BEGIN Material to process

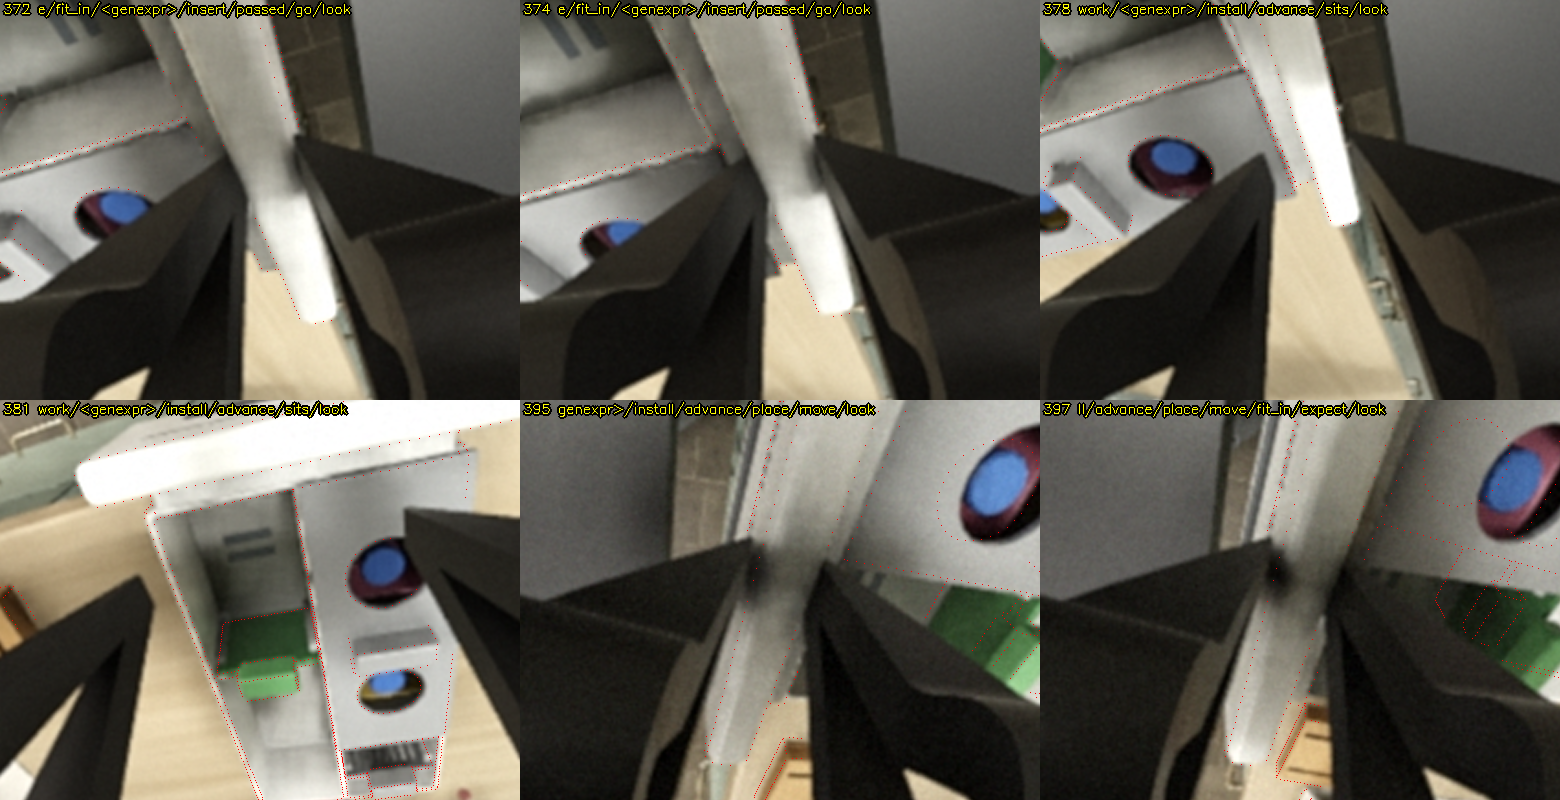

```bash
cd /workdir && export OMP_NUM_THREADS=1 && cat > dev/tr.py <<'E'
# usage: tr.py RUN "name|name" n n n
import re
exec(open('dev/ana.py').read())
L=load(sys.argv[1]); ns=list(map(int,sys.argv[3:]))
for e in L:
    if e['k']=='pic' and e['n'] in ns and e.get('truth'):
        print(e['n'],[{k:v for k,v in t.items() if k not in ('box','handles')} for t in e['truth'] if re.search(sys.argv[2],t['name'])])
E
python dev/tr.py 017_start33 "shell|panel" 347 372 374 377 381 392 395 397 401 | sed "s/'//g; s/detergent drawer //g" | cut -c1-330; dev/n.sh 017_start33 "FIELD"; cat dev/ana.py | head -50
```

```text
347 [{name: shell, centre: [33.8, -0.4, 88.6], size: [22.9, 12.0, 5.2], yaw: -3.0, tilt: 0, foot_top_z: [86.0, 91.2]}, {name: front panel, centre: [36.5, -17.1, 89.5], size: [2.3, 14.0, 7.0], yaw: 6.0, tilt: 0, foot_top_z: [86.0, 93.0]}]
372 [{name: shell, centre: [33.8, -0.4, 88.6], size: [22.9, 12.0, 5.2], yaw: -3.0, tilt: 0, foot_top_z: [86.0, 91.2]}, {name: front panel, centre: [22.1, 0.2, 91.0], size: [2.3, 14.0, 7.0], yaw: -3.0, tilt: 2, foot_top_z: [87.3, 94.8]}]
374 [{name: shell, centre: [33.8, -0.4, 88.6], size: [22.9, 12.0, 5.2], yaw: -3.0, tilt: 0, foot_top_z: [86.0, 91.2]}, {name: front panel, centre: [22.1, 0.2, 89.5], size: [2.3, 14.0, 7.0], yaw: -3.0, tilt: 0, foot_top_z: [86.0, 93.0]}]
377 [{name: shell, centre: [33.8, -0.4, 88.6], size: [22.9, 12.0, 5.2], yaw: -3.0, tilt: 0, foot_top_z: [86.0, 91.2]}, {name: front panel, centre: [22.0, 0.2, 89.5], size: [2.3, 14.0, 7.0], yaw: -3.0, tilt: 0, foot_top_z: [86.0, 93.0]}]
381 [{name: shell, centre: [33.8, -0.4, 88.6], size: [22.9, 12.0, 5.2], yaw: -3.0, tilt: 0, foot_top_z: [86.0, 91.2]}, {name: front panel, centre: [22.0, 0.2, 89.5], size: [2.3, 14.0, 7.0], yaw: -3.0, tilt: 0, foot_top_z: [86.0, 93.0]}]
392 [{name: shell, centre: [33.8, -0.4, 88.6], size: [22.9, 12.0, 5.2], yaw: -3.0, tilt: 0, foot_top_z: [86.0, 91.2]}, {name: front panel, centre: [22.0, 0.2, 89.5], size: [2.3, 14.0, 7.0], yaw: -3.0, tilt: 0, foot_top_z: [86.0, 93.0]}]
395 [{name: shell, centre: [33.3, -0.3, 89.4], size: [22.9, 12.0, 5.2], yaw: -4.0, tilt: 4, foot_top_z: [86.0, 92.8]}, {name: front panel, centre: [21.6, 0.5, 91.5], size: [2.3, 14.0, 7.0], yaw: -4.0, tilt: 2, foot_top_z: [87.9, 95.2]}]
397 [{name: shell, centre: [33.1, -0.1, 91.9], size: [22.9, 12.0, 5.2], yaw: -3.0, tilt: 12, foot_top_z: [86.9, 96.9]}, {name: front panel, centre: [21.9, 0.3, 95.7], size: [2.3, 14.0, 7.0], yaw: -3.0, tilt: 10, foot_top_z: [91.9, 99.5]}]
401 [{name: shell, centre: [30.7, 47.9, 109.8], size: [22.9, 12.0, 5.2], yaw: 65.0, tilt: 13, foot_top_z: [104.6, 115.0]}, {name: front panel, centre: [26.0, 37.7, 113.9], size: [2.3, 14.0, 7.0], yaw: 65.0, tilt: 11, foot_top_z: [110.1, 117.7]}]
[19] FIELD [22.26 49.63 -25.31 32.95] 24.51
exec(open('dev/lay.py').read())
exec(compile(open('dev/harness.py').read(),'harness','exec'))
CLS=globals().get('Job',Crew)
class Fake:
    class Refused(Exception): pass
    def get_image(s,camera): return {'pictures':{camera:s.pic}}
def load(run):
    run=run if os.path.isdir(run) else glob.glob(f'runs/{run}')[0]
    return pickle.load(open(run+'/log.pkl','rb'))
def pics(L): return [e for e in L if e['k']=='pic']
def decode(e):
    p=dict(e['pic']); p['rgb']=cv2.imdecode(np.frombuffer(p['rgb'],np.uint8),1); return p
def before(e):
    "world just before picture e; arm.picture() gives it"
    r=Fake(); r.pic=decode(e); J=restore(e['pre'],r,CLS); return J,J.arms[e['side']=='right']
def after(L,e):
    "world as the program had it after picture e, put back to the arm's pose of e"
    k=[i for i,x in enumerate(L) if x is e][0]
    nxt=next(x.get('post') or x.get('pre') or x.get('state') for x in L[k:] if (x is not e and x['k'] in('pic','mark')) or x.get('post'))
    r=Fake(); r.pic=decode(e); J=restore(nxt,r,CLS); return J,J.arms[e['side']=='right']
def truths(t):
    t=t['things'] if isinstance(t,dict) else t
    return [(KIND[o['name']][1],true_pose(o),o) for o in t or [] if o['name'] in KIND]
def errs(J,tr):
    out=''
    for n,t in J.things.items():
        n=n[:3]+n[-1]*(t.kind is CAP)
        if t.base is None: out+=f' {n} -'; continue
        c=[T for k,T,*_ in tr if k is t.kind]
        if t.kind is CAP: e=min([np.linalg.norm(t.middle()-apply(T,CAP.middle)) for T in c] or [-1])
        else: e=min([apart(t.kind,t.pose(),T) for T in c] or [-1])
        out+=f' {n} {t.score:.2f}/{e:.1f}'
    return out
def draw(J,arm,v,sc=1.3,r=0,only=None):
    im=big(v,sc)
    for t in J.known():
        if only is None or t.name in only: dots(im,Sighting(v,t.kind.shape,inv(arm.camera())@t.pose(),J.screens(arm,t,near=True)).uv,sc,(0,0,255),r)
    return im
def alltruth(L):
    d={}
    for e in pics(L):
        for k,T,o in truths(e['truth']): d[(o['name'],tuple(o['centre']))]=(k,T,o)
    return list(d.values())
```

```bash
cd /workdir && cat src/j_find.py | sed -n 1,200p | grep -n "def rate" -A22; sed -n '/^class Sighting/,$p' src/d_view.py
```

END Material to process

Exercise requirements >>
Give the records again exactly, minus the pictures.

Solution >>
```bash
cd /workdir && export OMP_NUM_THREADS=1 && cat > dev/tr.py <<'E'
# usage: tr.py RUN "name|name" n n n
import re
exec(open('dev/ana.py').read())
L=load(sys.argv[1]); ns=list(map(int,sys.argv[3:]))
for e in L:
    if e['k']=='pic' and e['n'] in ns and e.get('truth'):
        print(e['n'],[{k:v for k,v in t.items() if k not in ('box','handles')} for t in e['truth'] if re.search(sys.argv[2],t['name'])])
E
python dev/tr.py 017_start33 "shell|panel" 347 372 374 377 381 392 395 397 401 | sed "s/'//g; s/detergent drawer //g" | cut -c1-330; dev/n.sh 017_start33 "FIELD"; cat dev/ana.py | head -50
```

```text
347 [{name: shell, centre: [33.8, -0.4, 88.6], size: [22.9, 12.0, 5.2], yaw: -3.0, tilt: 0, foot_top_z: [86.0, 91.2]}, {name: front panel, centre: [36.5, -17.1, 89.5], size: [2.3, 14.0, 7.0], yaw: 6.0, tilt: 0, foot_top_z: [86.0, 93.0]}]
372 [{name: shell, centre: [33.8, -0.4, 88.6], size: [22.9, 12.0, 5.2], yaw: -3.0, tilt: 0, foot_top_z: [86.0, 91.2]}, {name: front panel, centre: [22.1, 0.2, 91.0], size: [2.3, 14.0, 7.0], yaw: -3.0, tilt: 2, foot_top_z: [87.3, 94.8]}]
374 [{name: shell, centre: [33.8, -0.4, 88.6], size: [22.9, 12.0, 5.2], yaw: -3.0, tilt: 0, foot_top_z: [86.0, 91.2]}, {name: front panel, centre: [22.1, 0.2, 89.5], size: [2.3, 14.0, 7.0], yaw: -3.0, tilt: 0, foot_top_z: [86.0, 93.0]}]
377 [{name: shell, centre: [33.8, -0.4, 88.6], size: [22.9, 12.0, 5.2], yaw: -3.0, tilt: 0, foot_top_z: [86.0, 91.2]}, {name: front panel, centre: [22.0, 0.2, 89.5], size: [2.3, 14.0, 7.0], yaw: -3.0, tilt: 0, foot_top_z: [86.0, 93.0]}]
381 [{name: shell, centre: [33.8, -0.4, 88.6], size: [22.9, 12.0, 5.2], yaw: -3.0, tilt: 0, foot_top_z: [86.0, 91.2]}, {name: front panel, centre: [22.0, 0.2, 89.5], size: [2.3, 14.0, 7.0], yaw: -3.0, tilt: 0, foot_top_z: [86.0, 93.0]}]
392 [{name: shell, centre: [33.8, -0.4, 88.6], size: [22.9, 12.0, 5.2], yaw: -3.0, tilt: 0, foot_top_z: [86.0, 91.2]}, {name: front panel, centre: [22.0, 0.2, 89.5], size: [2.3, 14.0, 7.0], yaw: -3.0, tilt: 0, foot_top_z: [86.0, 93.0]}]
395 [{name: shell, centre: [33.3, -0.3, 89.4], size: [22.9, 12.0, 5.2], yaw: -4.0, tilt: 4, foot_top_z: [86.0, 92.8]}, {name: front panel, centre: [21.6, 0.5, 91.5], size: [2.3, 14.0, 7.0], yaw: -4.0, tilt: 2, foot_top_z: [87.9, 95.2]}]
397 [{name: shell, centre: [33.1, -0.1, 91.9], size: [22.9, 12.0, 5.2], yaw: -3.0, tilt: 12, foot_top_z: [86.9, 96.9]}, {name: front panel, centre: [21.9, 0.3, 95.7], size: [2.3, 14.0, 7.0], yaw: -3.0, tilt: 10, foot_top_z: [91.9, 99.5]}]
401 [{name: shell, centre: [30.7, 47.9, 109.8], size: [22.9, 12.0, 5.2], yaw: 65.0, tilt: 13, foot_top_z: [104.6, 115.0]}, {name: front panel, centre: [26.0, 37.7, 113.9], size: [2.3, 14.0, 7.0], yaw: 65.0, tilt: 11, foot_top_z: [110.1, 117.7]}]
[19] FIELD [22.26 49.63 -25.31 32.95] 24.51
exec(open('dev/lay.py').read())
exec(compile(open('dev/harness.py').read(),'harness','exec'))
CLS=globals().get('Job',Crew)
class Fake:
    class Refused(Exception): pass
    def get_image(s,camera): return {'pictures':{camera:s.pic}}
def load(run):
    run=run if os.path.isdir(run) else glob.glob(f'runs/{run}')[0]
    return pickle.load(open(run+'/log.pkl','rb'))
def pics(L): return [e for e in L if e['k']=='pic']
def decode(e):
    p=dict(e['pic']); p['rgb']=cv2.imdecode(np.frombuffer(p['rgb'],np.uint8),1); return p
def before(e):
    "world just before picture e; arm.picture() gives it"
    r=Fake(); r.pic=decode(e); J=restore(e['pre'],r,CLS); return J,J.arms[e['side']=='right']
def after(L,e):
    "world as the program had it after picture e, put back to the arm's pose of e"
    k=[i for i,x in enumerate(L) if x is e][0]
    nxt=next(x.get('post') or x.get('pre') or x.get('state') for x in L[k:] if (x is not e and x['k'] in('pic','mark')) or x.get('post'))
    r=Fake(); r.pic=decode(e); J=restore(nxt,r,CLS); return J,J.arms[e['side']=='right']
def truths(t):
    t=t['things'] if isinstance(t,dict) else t
    return [(KIND[o['name']][1],true_pose(o),o) for o in t or [] if o['name'] in KIND]
def errs(J,tr):
    out=''
    for n,t in J.things.items():
        n=n[:3]+n[-1]*(t.kind is CAP)
        if t.base is None: out+=f' {n} -'; continue
        c=[T for k,T,*_ in tr if k is t.kind]
        if t.kind is CAP: e=min([np.linalg.norm(t.middle()-apply(T,CAP.middle)) for T in c] or [-1])
        else: e=min([apart(t.kind,t.pose(),T) for T in c] or [-1])
        out+=f' {n} {t.score:.2f}/{e:.1f}'
    return out
def draw(J,arm,v,sc=1.3,r=0,only=None):
    im=big(v,sc)
    for t in J.known():
        if only is None or t.name in only: dots(im,Sighting(v,t.kind.shape,inv(arm.camera())@t.pose(),J.screens(arm,t,near=True)).uv,sc,(0,0,255),r)
    return im
def alltruth(L):
    d={}
    for e in pics(L):
        for k,T,o in truths(e['truth']): d[(o['name'],tuple(o['centre']))]=(k,T,o)
    return list(d.values())
```

```bash
cd /workdir && cat src/j_find.py | sed -n 1,200p | grep -n "def rate" -A22; sed -n '/^class Sighting/,$p' src/d_view.py
```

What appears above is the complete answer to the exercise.